Autumn in Florida, even our panhandle, is not a time for turning leaves. Brilliant images of golds, reds, yellows foliage is more Shenandoah Valley, the Berkshires than Boggy Bayou. I’m assured my Halloween we’ll have some ‘fallish’ temps and weather. We’ll see.
Our nation is in the midst a brutal political struggle with important elections – local and national. Forces of greed and exclusiveness are hell bent on controlling our government locally and nationally in disregard, contempt for principles of interdependency, compassion, and justice. Public health, adequate health care for all, public education, protected environment that serves the sacred life cycle, social and physical infrastructure is starved for funds by forces of profit. Protection of huge wealth is more critical for the power brokers than human needs and future generations. The divisiveness and polarization are so very demoralizing and yet attempts at compromise, understanding, and cooperation are cynical mocked and rejected.

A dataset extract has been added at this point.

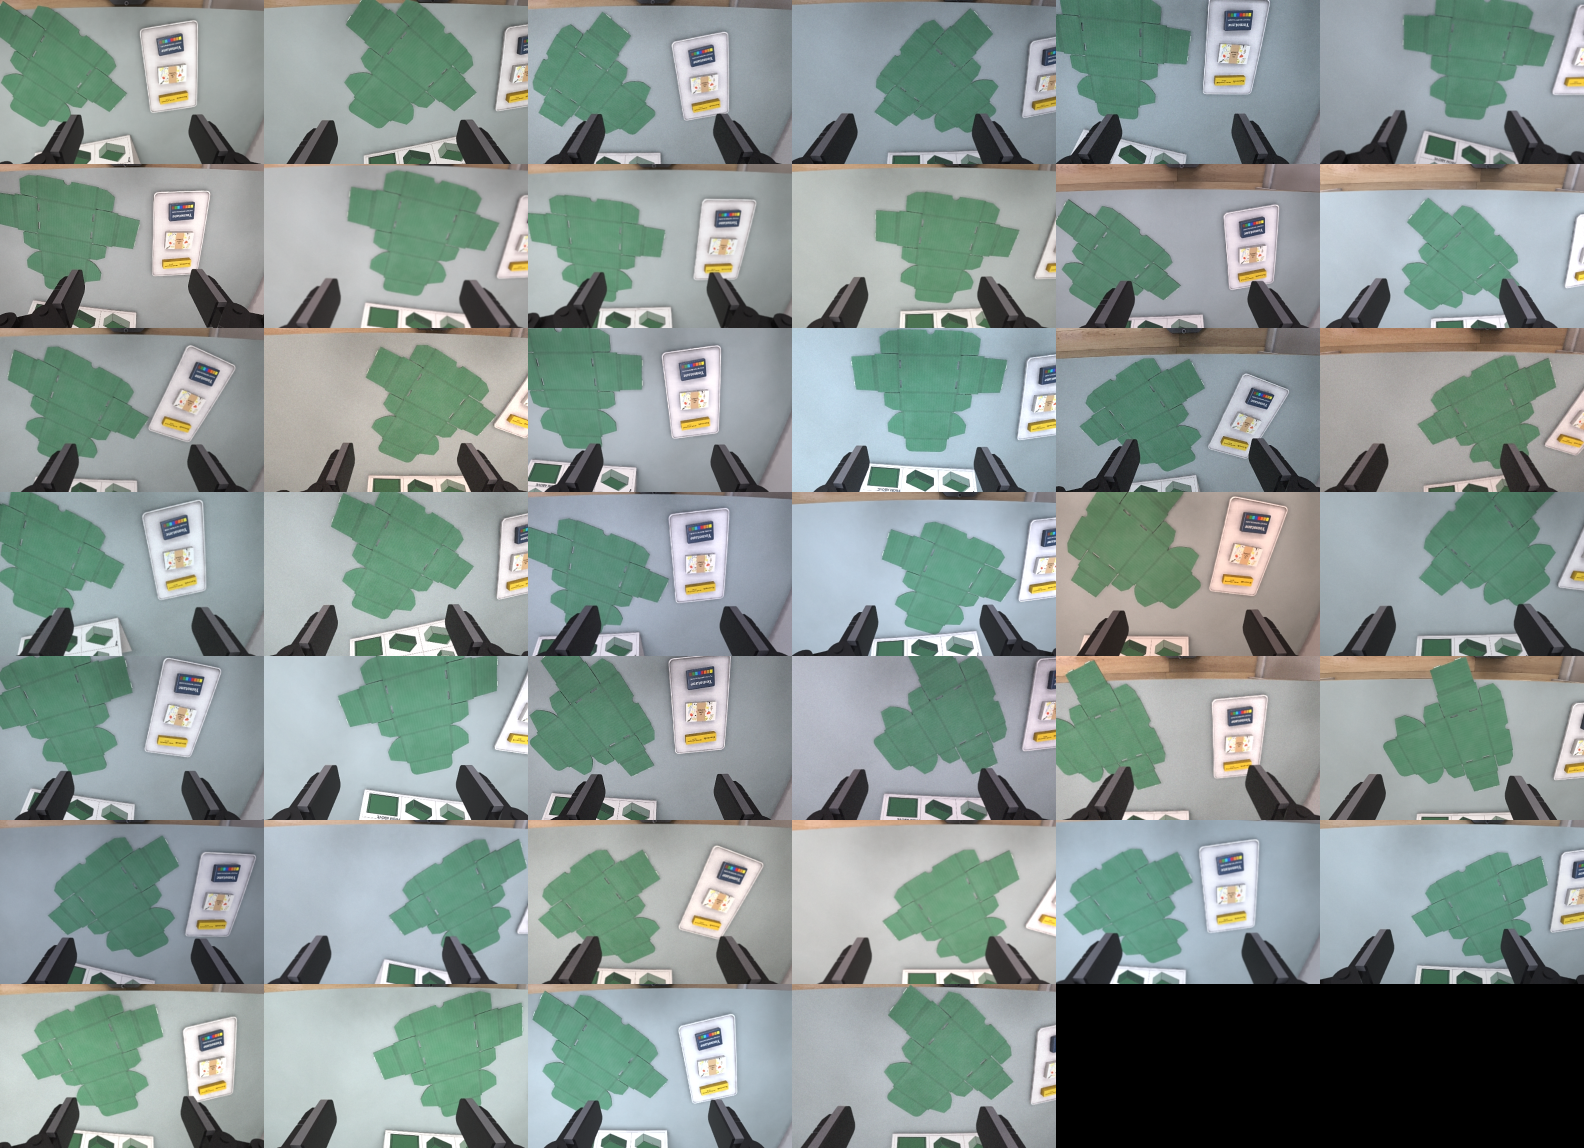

I’m enough of a historian to know there have been severely dire times before in the human story. But I also know that since nuclear power became an option for policy and war making, and other wonderous and frightful scientific discoveries became widespread, that given the abuses of predatory power (economic, religious, and racial) life on this planet is in danger. Real danger. Proliferation of population if desperately poor and devastated environmental zones is terrifying.
And yet being stuck by an asteroid, aneurism, or a drunk driver on Eglin Blvd. is a real danger and life threatening. Perspective is critical here.
Taking all this in is utterly overwhelming. Soul freezing. What is there to do? First there is no fail-safe answer? There is no hopeful guarantee that I can offer. But be suspect of anyone who has one, OK?
I don’t peddle heaven or salvation except in that each of us process imagination and will. We also matter. Each action me make influences others, our environment. We do make compromises with the lesser good and yet as walking wounded we can, though intentionality and steadfastness, love life enough to defy those who would defile it with disregard for our shared, interrelated existence. We all live downstream. We are all related. We can aspire to live principles that regard as holy our interdependent life. When someone is hurt, we are hurt. When someone is hungry we are hungry. Compassion and empathy matter.
The seasons will change. Politics will change. May we claim the courage, though our aspirations and choices, to be a part of the changes needed for there to be a humane, livable Florida Panhandle and world. It is truly a holy calling…caring enough to feel and act as we’d want everyone to behave for the sake of health, wholeness, and happiness everyone (and everything).